Ceci est peut-être une description des crises parmi les plus éloquentes de l’œuvre de Marx. Quand le système capitaliste entre en crise, ne se manifeste pas seulement la discordance, la contradiction aiguë avec l’exigence historique qui est la sienne de s’élargir, mais l’impuissance où il se trouve à maintenir tout bonnement la circulation à un niveau constant; on a affaire, autrement dit, à une reproduction négative au regard de la reproduction simple; une partie de la valeur qui a déjà revêtu la forme de capital productif, industriel, part en fumée et la somme des moyens de production de la société circulant comme capitaux diminue de manière vertigineuse par rapport au niveau historique atteint.

Anarchie de la production

C’est dans ce cadre que prend place la démonstration bien connue des effets de l’anarchie productive du capitalisme. Le mécanisme dont notre doctrine originale révèle avec force les secrets mène à bien la tâche consistant à enfourner dans le ventre du monstre – le capital total – le legs patrimonial, c’est-à-dire le travail mort des générations passées, et le travail de l’armée prolétarienne où sont enrégimentés les vivants; il obéit ainsi, à travers de terribles vicissitudes, à la consigne de se reproduire lui-même à une échelle toujours plus monstrueuse, mais la tâche qu’il n’accomplira jamais, ou moins bien que n’importe quelle ancienne forme historique d’économie, c’est celle de proportionner les efforts productifs aux besoins rationnels des hommes.

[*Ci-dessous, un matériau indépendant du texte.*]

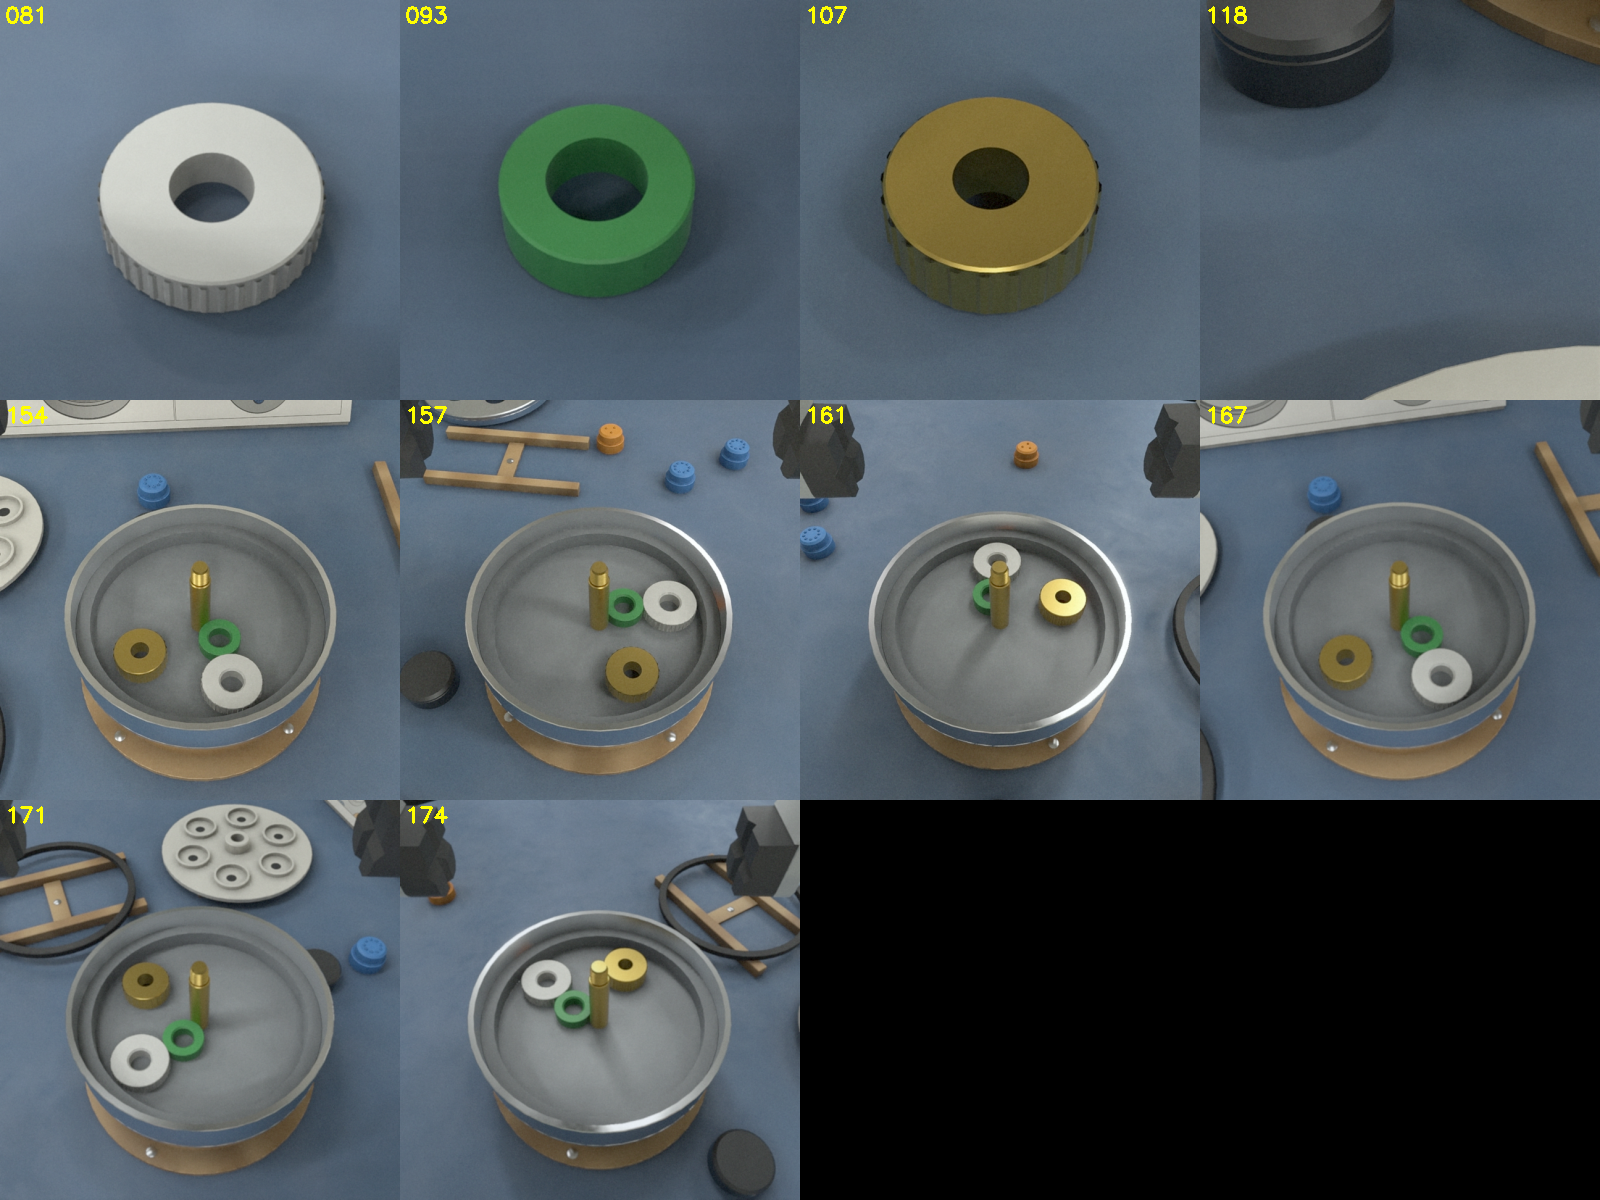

Un des aspects de la contradiction irrémédiable est nettement apparu, comme en une trouée, dans le passage que nous venons de reproduire et de commenter sobrement, comme c’était déjà le cas dans toute notre reconstitution de la circulation des capitaux, laquelle est tout autre chose que celle des marchandises et de la monnaie. Quand nous traversons une période favorable – pour la société bourgeoise et la forme capitaliste –, quand les schémas « s’envolent » et que l’accumulation se poursuit à des rythmes positifs, la situation est la suivante : à un capital constant (et fixe) accru correspondent (voir l’Abaque) une quantité plus grande de produits mais, en général, un capital variable total réduit (part globale de la classe ouvrière) ou une part individuelle (salaire) d’autant plus réduite pour chacun de ses membres, tandis qu’avec l’augmentation de la valeur globale du produit et de la productivité du travail s’accroît la part de la classe capitaliste, et peu nous importe qu’elle soit happée par la gueule de tel ou tel de ses négriers ou par celle, plus avide de chair humaine, du seul et même monstre qui personnifie la machine sociale du capital.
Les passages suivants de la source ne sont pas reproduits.